So around 6 months ago I moved to a different city. I met a girl and we became quick friends.

Fast forward to now, we’ve had multiple sleepovers, stayed with eachother for a week, spent the new years together etc. She and my partner get on well amazingly. They’re two sides of the same coin and my partner thinks the same way. We’re long distance so he can’t be here for everything and likes that I get a “replacement” person. We’re all very chaotic high energy people, but I’m not loud like them so they love that they could scream at eachother, while I’m just vibing.

Some time ago, around a week, I’ve realised that I’ve developed a crush on her. She used to ask me if she’s my type. I am bisexual and so I showed her my Tinder account and my matches (partner knows and I found some friends on there already) and she quickly exclaimed that she does look like my type. I sheepishly replied “kind of, on the spectrum”. Which I went back to around two weeks ago and showed her one of the girls and said “welp. Guess you were all along”.

We’re always joking about fucking eachother, slapping eachother’s ass, she has seen my boobs multiple times (even drew on them) and we’re generally starting to become comfortable with eachother physically. I caressed her in a club’s smokeroom (I admit, I was teasing her. She’s attractive in full ravewear) and she turned around and hissed “don’t do that, I’m getting horny”. Partner was absorbed by a conversation so he didn’t notice.

She’s much more experienced than I am. She has slept with multiple people, has dated around and in general she’s one of those “crazy” types. I am into it, personally. My partner was also more experimental than I am, but I settled for him as my second sexual partner and nothing has happened since. I’ve kissed two girls while extremely drunk and I don’t even remember the event. We call it an open relationship but personally, men are a no go for me. We both agreed that girls, especially bisexual ones, are completely okay. We stick to it. The agreement is that once I have a friend I can fuck, the threesome topic will be broached.
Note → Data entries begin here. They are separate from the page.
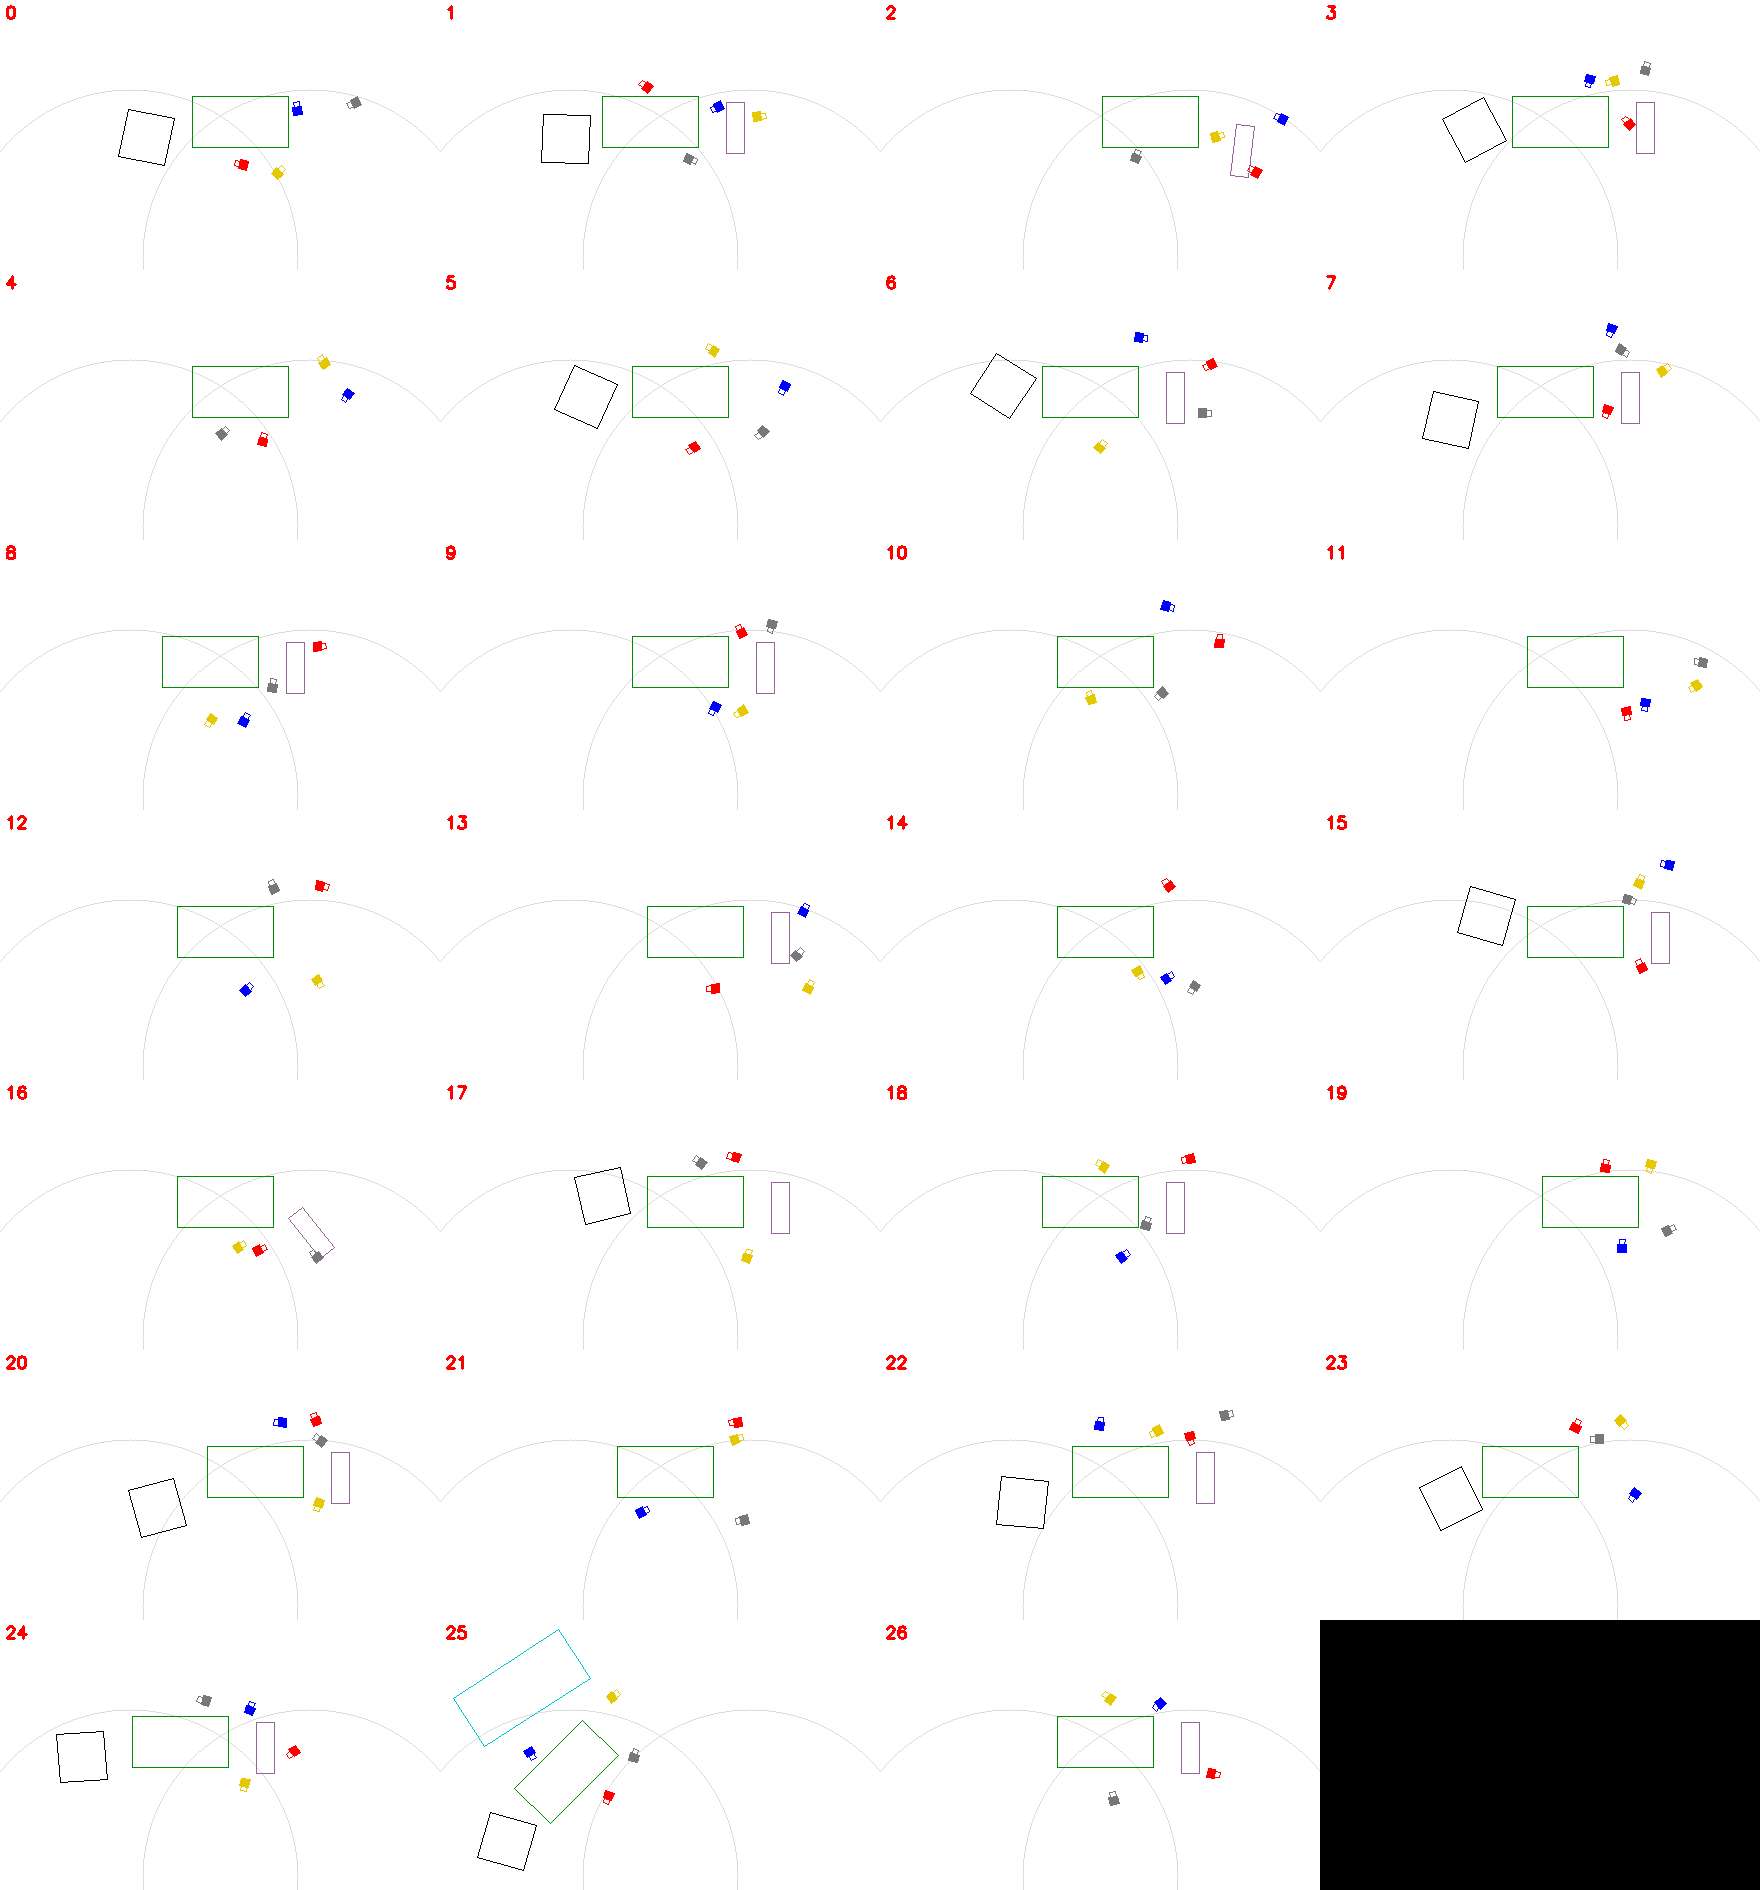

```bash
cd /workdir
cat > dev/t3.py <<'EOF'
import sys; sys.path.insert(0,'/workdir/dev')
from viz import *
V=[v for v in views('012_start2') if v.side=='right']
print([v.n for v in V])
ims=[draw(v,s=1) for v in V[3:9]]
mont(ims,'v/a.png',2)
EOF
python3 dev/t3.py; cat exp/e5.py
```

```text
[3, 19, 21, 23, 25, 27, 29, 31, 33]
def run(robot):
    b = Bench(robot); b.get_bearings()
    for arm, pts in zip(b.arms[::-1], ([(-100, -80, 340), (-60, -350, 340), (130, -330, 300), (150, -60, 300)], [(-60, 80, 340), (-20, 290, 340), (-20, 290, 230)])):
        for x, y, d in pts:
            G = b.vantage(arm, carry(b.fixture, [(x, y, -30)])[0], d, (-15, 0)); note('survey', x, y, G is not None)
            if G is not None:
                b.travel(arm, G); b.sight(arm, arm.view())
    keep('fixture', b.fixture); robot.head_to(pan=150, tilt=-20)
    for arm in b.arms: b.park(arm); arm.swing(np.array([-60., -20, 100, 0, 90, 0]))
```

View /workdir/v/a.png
The most intimate moment between me and her has been a recent depressive episode she had (bipolar). I caressed her leg and then, when I was completely sleep deprieved and just let go, I cuddled her. I could tell she woke up for a second, but she didn’t move away. Didn’t wiggle out. It was very wholesome and we both paid no attention to it in the morning. We always touch butts while sleeping and when very very drunk, I touched her a bit but she must have fallen asleep.

So my issue is, with the overwhelming evidence that we both are into eachother and whatever this thing is (a crush? friendship? sisterhood? nothing specific?) how do I let go of my fear of physical intimacy? I get very anxious and physically unable to perform unless I’m very drunk. The only person I was immidiatelly comfortable with was my partner and I was also drunk… I guess I could take her to a bar and try to kiss her (very likely she’s waiting for it as well) but I’m scared of what would happen later. The previous time a friend baited the girls “c’mon you’re both into eachother. Kiss her” and I’m wondering if taking her with us would be better.

Recently I asked my partner if he finds her attractive and would like to sleep with her and he immidiatelly said yes. I told her so and she was acting very proud “I know everyone wants to do so” and offered a threesome jokingly. She previously mentioned a foursome and I told it to my partner as a joke and he was… up for it? My recent relationships have been all over the place.

I think about kissing her but also taking care of her, because that’s how I am with all of my friends. I am confused but I’m pretty sure I don’t want to date her. I don’t see myself in a relationship with her. More like friends with benefits? Not sure. But we plan on moving in together for the duration of our stay in the city. It’s going to be crazy.

Help

1 comment
  1. Talk to her honestly. Tell her that you love her friendship, but you’re curious about doing more. Literally, everything you wrote here could be said to her. I do NOT recommend making a move before setting a boundary of fwb only. Make sure everyone has the same expectations and have some fun.